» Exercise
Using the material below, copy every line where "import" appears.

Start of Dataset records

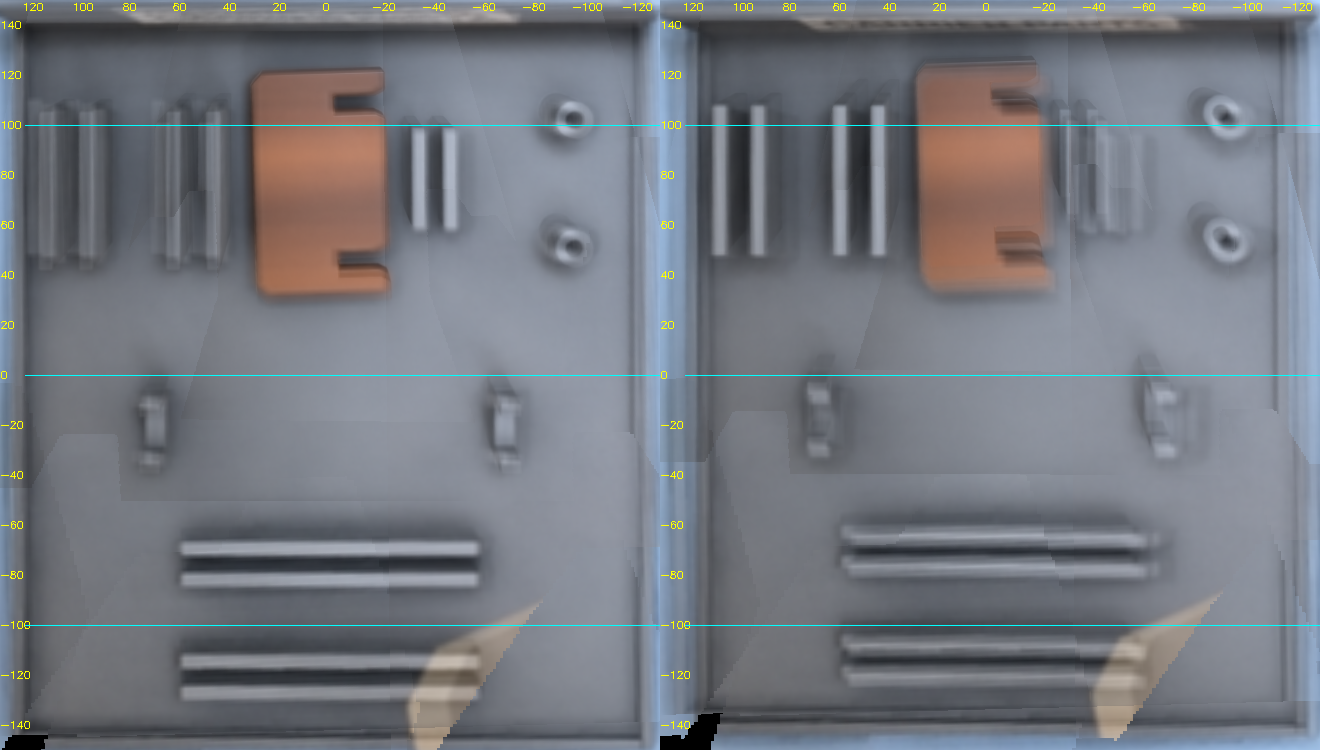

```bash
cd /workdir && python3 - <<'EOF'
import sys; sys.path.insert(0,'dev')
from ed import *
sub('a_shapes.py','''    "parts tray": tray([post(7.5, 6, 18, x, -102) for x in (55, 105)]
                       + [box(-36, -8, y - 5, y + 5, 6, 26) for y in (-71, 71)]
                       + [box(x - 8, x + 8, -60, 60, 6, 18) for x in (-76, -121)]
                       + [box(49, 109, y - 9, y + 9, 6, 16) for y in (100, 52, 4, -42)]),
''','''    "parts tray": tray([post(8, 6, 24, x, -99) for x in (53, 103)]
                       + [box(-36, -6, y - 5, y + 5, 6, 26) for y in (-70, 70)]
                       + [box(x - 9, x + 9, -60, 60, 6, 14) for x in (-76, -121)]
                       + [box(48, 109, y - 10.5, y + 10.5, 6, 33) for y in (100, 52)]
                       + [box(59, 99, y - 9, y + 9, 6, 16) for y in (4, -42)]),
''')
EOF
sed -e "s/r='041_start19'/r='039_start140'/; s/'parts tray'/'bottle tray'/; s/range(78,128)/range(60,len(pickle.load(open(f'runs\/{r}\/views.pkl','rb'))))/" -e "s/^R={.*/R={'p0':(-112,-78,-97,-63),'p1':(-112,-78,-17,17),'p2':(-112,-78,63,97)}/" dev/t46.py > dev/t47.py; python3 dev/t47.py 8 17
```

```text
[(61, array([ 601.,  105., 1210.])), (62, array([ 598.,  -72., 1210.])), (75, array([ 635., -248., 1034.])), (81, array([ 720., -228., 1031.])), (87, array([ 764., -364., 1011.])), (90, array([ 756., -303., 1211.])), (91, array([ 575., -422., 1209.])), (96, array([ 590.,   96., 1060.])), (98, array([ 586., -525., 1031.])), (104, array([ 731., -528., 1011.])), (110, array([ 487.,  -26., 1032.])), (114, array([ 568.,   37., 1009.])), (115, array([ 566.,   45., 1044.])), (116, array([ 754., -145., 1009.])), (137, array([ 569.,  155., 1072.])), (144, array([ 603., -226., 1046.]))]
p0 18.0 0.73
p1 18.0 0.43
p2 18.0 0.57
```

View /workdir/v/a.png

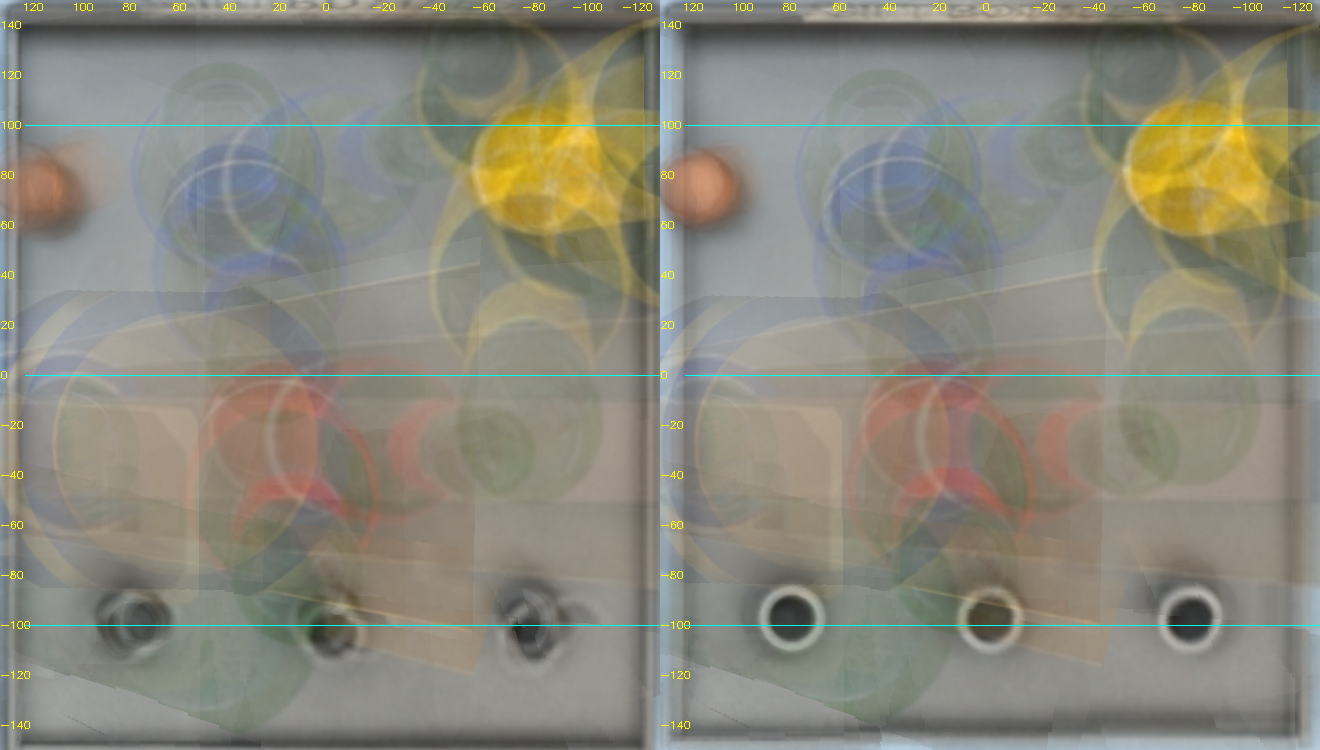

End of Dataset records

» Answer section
import sys; sys.path.insert(0,'dev')
from ed import *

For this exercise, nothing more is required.